Doctrine annotations VS PHP8 attributes
GraphQLite is heavily relying on the concept of annotations (also called attributes in PHP 8+).
Doctrine annotations
Historically, attributes were not available in PHP and PHP developers had to "trick" PHP to get annotation support. This was the purpose of the doctrine/annotation library.

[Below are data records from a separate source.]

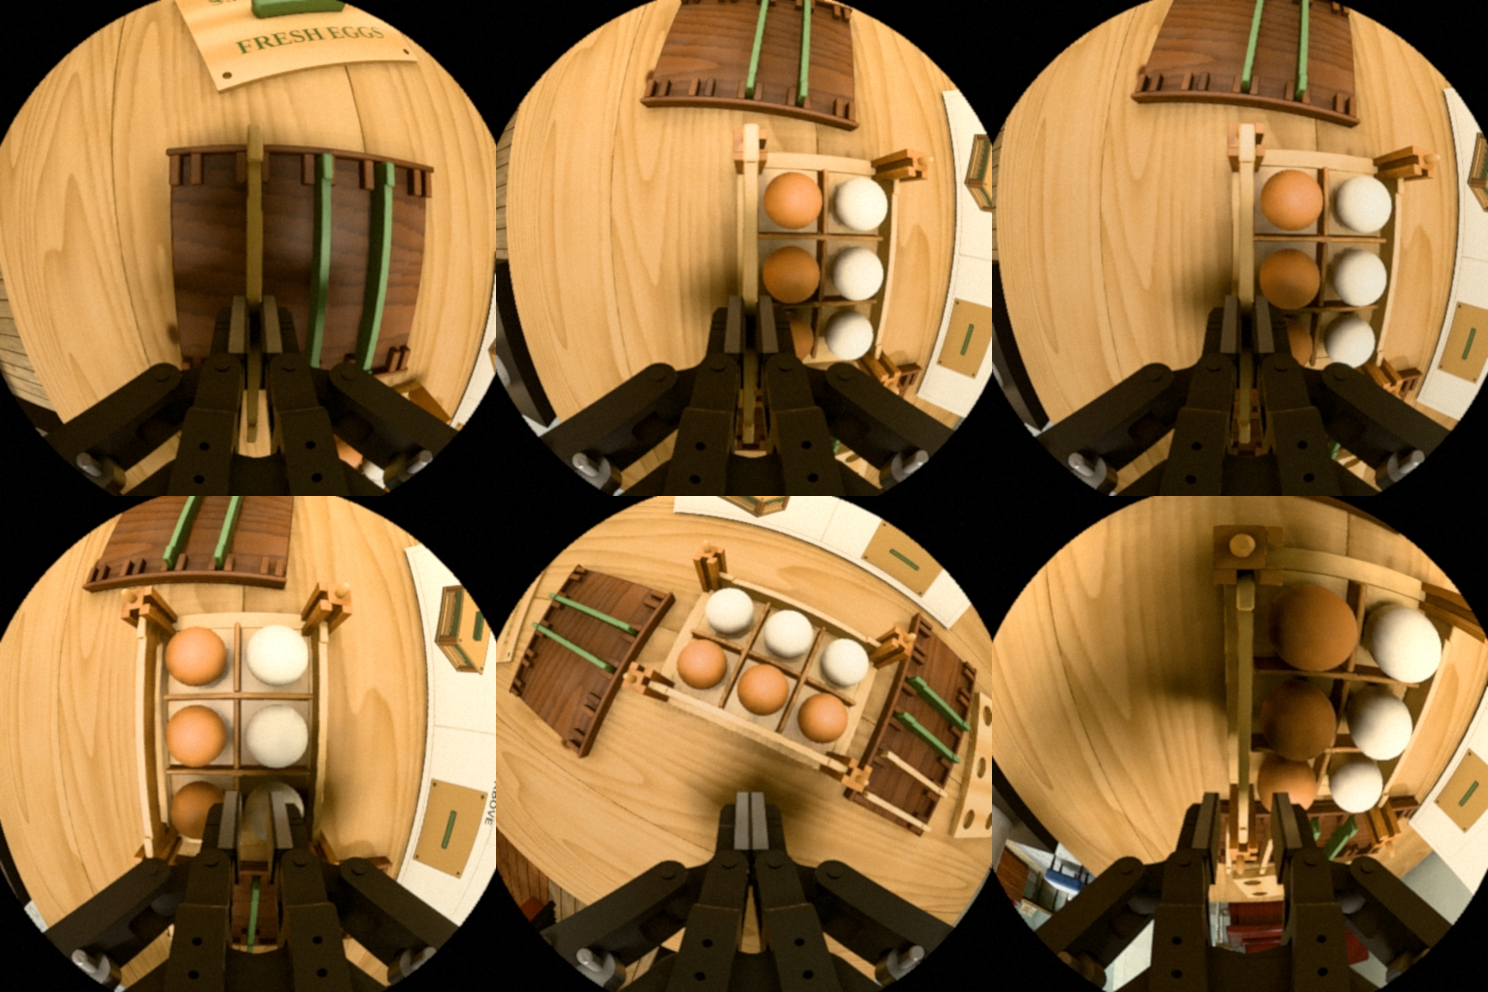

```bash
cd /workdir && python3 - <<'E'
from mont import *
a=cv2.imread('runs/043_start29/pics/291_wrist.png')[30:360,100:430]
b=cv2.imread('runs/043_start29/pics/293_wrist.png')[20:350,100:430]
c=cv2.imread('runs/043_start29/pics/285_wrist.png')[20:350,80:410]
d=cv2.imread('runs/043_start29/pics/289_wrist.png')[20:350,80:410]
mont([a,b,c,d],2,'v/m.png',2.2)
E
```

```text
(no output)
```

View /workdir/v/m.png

Using Doctrine annotations, you write annotations in your docblocks:
use TheCodingMachine\GraphQLite\Annotations\Type;
/**
* @Type
*/
class MyType
{
}
Please note that:
- The annotation is added in a docblock (a comment starting with "
/**
") - The
Type
part is actually a class. It must be declared in theuse
statements at the top of your file.
Some IDEs provide support for Doctrine annotations:
- PhpStorm via the PHP Annotations Plugin
- Eclipse via the Symfony 2 Plugin
- Netbeans has native support
We strongly recommend using an IDE that has Doctrine annotations support.
PHP 8 attributes
Starting with PHP 8, PHP got native annotations support. They are actually called "attributes" in the PHP world.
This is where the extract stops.